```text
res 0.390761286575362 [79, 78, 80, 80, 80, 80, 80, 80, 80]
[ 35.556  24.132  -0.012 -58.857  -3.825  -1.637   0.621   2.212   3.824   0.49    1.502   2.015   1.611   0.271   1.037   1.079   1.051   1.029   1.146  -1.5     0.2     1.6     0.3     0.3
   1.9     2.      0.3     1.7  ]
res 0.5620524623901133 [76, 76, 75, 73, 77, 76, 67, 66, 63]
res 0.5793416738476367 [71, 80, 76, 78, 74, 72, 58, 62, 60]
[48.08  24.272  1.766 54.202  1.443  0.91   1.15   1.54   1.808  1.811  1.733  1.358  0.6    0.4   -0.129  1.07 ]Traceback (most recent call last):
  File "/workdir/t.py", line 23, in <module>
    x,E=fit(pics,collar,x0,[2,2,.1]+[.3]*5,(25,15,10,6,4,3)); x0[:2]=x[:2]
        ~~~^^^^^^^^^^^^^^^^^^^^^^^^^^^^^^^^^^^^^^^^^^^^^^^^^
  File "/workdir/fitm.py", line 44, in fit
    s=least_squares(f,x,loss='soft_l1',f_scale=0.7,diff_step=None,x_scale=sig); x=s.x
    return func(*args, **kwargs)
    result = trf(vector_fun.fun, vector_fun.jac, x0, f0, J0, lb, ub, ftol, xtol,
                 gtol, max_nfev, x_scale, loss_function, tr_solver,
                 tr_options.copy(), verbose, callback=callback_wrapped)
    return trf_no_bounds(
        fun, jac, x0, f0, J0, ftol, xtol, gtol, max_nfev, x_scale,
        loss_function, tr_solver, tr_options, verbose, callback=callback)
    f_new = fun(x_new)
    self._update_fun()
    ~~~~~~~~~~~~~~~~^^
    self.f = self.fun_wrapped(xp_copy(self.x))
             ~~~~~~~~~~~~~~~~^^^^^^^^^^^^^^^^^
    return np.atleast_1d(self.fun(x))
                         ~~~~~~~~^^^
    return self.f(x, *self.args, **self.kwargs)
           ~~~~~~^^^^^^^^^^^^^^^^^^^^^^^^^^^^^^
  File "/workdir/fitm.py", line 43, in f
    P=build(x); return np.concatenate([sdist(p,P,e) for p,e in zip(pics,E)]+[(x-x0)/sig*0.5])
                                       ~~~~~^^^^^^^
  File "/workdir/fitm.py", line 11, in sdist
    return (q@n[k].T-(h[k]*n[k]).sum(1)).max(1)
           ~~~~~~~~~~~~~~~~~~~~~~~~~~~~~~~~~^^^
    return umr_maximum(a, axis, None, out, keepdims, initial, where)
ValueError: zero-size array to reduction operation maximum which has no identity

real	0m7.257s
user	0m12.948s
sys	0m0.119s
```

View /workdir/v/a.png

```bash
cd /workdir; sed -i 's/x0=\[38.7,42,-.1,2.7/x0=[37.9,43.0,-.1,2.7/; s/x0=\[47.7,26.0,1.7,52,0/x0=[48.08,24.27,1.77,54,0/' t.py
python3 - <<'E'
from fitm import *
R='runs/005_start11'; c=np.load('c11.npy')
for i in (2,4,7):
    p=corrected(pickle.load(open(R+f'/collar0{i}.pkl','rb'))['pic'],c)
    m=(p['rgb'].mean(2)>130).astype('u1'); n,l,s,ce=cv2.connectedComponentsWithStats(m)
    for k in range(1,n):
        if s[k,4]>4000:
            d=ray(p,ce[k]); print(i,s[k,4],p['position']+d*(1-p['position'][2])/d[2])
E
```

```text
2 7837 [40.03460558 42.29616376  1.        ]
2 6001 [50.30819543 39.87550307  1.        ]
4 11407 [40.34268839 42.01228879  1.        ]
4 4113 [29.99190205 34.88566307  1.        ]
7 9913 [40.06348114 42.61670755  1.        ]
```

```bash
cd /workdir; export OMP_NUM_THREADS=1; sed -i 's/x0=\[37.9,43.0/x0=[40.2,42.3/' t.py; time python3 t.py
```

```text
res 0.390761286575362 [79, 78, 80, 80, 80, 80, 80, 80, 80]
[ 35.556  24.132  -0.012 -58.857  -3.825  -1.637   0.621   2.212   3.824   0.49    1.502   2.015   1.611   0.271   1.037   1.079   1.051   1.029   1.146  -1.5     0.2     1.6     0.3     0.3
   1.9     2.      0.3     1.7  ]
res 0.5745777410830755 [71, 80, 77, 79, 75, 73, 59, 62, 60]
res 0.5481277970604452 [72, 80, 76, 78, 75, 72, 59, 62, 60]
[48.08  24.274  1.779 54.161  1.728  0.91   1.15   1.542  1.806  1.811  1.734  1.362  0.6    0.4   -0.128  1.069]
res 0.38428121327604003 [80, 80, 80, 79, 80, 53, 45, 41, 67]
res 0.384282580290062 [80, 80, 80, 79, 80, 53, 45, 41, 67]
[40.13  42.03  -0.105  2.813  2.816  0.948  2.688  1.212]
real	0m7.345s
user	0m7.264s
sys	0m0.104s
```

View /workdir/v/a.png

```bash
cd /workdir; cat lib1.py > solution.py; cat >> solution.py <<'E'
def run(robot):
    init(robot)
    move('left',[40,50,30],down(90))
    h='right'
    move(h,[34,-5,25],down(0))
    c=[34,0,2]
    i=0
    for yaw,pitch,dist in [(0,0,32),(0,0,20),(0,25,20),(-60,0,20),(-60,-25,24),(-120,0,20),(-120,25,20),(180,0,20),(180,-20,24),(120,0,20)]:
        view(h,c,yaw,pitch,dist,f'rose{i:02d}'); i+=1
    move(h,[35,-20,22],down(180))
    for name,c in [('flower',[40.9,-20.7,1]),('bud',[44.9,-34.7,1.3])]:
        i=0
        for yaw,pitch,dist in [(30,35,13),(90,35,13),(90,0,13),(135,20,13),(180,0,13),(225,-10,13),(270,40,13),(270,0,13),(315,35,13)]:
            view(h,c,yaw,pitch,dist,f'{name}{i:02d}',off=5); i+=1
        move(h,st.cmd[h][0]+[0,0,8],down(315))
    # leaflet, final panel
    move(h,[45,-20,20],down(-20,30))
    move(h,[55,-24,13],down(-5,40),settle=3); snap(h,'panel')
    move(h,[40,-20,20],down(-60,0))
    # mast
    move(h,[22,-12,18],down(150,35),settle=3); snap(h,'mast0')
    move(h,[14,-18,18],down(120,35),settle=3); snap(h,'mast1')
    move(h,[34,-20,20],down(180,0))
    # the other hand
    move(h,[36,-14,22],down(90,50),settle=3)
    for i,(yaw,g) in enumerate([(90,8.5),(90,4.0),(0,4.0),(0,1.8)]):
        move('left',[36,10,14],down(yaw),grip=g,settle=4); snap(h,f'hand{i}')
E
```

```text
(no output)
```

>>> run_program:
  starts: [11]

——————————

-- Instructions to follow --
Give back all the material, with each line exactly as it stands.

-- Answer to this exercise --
```text
res 0.390761286575362 [79, 78, 80, 80, 80, 80, 80, 80, 80]
[ 35.556  24.132  -0.012 -58.857  -3.825  -1.637   0.621   2.212   3.824   0.49    1.502   2.015   1.611   0.271   1.037   1.079   1.051   1.029   1.146  -1.5     0.2     1.6     0.3     0.3
   1.9     2.      0.3     1.7  ]
res 0.5620524623901133 [76, 76, 75, 73, 77, 76, 67, 66, 63]
res 0.5793416738476367 [71, 80, 76, 78, 74, 72, 58, 62, 60]
[48.08  24.272  1.766 54.202  1.443  0.91   1.15   1.54   1.808  1.811  1.733  1.358  0.6    0.4   -0.129  1.07 ]Traceback (most recent call last):
  File "/workdir/t.py", line 23, in <module>
    x,E=fit(pics,collar,x0,[2,2,.1]+[.3]*5,(25,15,10,6,4,3)); x0[:2]=x[:2]
        ~~~^^^^^^^^^^^^^^^^^^^^^^^^^^^^^^^^^^^^^^^^^^^^^^^^^
  File "/workdir/fitm.py", line 44, in fit
    s=least_squares(f,x,loss='soft_l1',f_scale=0.7,diff_step=None,x_scale=sig); x=s.x
    return func(*args, **kwargs)
    result = trf(vector_fun.fun, vector_fun.jac, x0, f0, J0, lb, ub, ftol, xtol,
                 gtol, max_nfev, x_scale, loss_function, tr_solver,
                 tr_options.copy(), verbose, callback=callback_wrapped)
    return trf_no_bounds(
        fun, jac, x0, f0, J0, ftol, xtol, gtol, max_nfev, x_scale,
        loss_function, tr_solver, tr_options, verbose, callback=callback)
    f_new = fun(x_new)
    self._update_fun()
    ~~~~~~~~~~~~~~~~^^
    self.f = self.fun_wrapped(xp_copy(self.x))
             ~~~~~~~~~~~~~~~~^^^^^^^^^^^^^^^^^
    return np.atleast_1d(self.fun(x))
                         ~~~~~~~~^^^
    return self.f(x, *self.args, **self.kwargs)
           ~~~~~~^^^^^^^^^^^^^^^^^^^^^^^^^^^^^^
  File "/workdir/fitm.py", line 43, in f
    P=build(x); return np.concatenate([sdist(p,P,e) for p,e in zip(pics,E)]+[(x-x0)/sig*0.5])
                                       ~~~~~^^^^^^^
  File "/workdir/fitm.py", line 11, in sdist
    return (q@n[k].T-(h[k]*n[k]).sum(1)).max(1)
           ~~~~~~~~~~~~~~~~~~~~~~~~~~~~~~~~~^^^
    return umr_maximum(a, axis, None, out, keepdims, initial, where)
ValueError: zero-size array to reduction operation maximum which has no identity

real	0m7.257s
user	0m12.948s
sys	0m0.119s
```

View /workdir/v/a.png

```bash
cd /workdir; sed -i 's/x0=\[38.7,42,-.1,2.7/x0=[37.9,43.0,-.1,2.7/; s/x0=\[47.7,26.0,1.7,52,0/x0=[48.08,24.27,1.77,54,0/' t.py
python3 - <<'E'
from fitm import *
R='runs/005_start11'; c=np.load('c11.npy')
for i in (2,4,7):
    p=corrected(pickle.load(open(R+f'/collar0{i}.pkl','rb'))['pic'],c)
    m=(p['rgb'].mean(2)>130).astype('u1'); n,l,s,ce=cv2.connectedComponentsWithStats(m)
    for k in range(1,n):
        if s[k,4]>4000:
            d=ray(p,ce[k]); print(i,s[k,4],p['position']+d*(1-p['position'][2])/d[2])
E
```

```text
2 7837 [40.03460558 42.29616376  1.        ]
2 6001 [50.30819543 39.87550307  1.        ]
4 11407 [40.34268839 42.01228879  1.        ]
4 4113 [29.99190205 34.88566307  1.        ]
7 9913 [40.06348114 42.61670755  1.        ]
```

```bash
cd /workdir; export OMP_NUM_THREADS=1; sed -i 's/x0=\[37.9,43.0/x0=[40.2,42.3/' t.py; time python3 t.py
```

```text
res 0.390761286575362 [79, 78, 80, 80, 80, 80, 80, 80, 80]
[ 35.556  24.132  -0.012 -58.857  -3.825  -1.637   0.621   2.212   3.824   0.49    1.502   2.015   1.611   0.271   1.037   1.079   1.051   1.029   1.146  -1.5     0.2     1.6     0.3     0.3
   1.9     2.      0.3     1.7  ]
res 0.5745777410830755 [71, 80, 77, 79, 75, 73, 59, 62, 60]
res 0.5481277970604452 [72, 80, 76, 78, 75, 72, 59, 62, 60]
[48.08  24.274  1.779 54.161  1.728  0.91   1.15   1.542  1.806  1.811  1.734  1.362  0.6    0.4   -0.128  1.069]
res 0.38428121327604003 [80, 80, 80, 79, 80, 53, 45, 41, 67]
res 0.384282580290062 [80, 80, 80, 79, 80, 53, 45, 41, 67]
[40.13  42.03  -0.105  2.813  2.816  0.948  2.688  1.212]
real	0m7.345s
user	0m7.264s
sys	0m0.104s
```

View /workdir/v/a.png

```bash
cd /workdir; cat lib1.py > solution.py; cat >> solution.py <<'E'
def run(robot):
    init(robot)
    move('left',[40,50,30],down(90))
    h='right'
    move(h,[34,-5,25],down(0))
    c=[34,0,2]
    i=0
    for yaw,pitch,dist in [(0,0,32),(0,0,20),(0,25,20),(-60,0,20),(-60,-25,24),(-120,0,20),(-120,25,20),(180,0,20),(180,-20,24),(120,0,20)]:
        view(h,c,yaw,pitch,dist,f'rose{i:02d}'); i+=1
    move(h,[35,-20,22],down(180))
    for name,c in [('flower',[40.9,-20.7,1]),('bud',[44.9,-34.7,1.3])]:
        i=0
        for yaw,pitch,dist in [(30,35,13),(90,35,13),(90,0,13),(135,20,13),(180,0,13),(225,-10,13),(270,40,13),(270,0,13),(315,35,13)]:
            view(h,c,yaw,pitch,dist,f'{name}{i:02d}',off=5); i+=1
        move(h,st.cmd[h][0]+[0,0,8],down(315))
    # leaflet, final panel
    move(h,[45,-20,20],down(-20,30))
    move(h,[55,-24,13],down(-5,40),settle=3); snap(h,'panel')
    move(h,[40,-20,20],down(-60,0))
    # mast
    move(h,[22,-12,18],down(150,35),settle=3); snap(h,'mast0')
    move(h,[14,-18,18],down(120,35),settle=3); snap(h,'mast1')
    move(h,[34,-20,20],down(180,0))
    # the other hand
    move(h,[36,-14,22],down(90,50),settle=3)
    for i,(yaw,g) in enumerate([(90,8.5),(90,4.0),(0,4.0),(0,1.8)]):
        move('left',[36,10,14],down(yaw),grip=g,settle=4); snap(h,f'hand{i}')
E
```

```text
(no output)
```

>>> run_program:
  starts: [11]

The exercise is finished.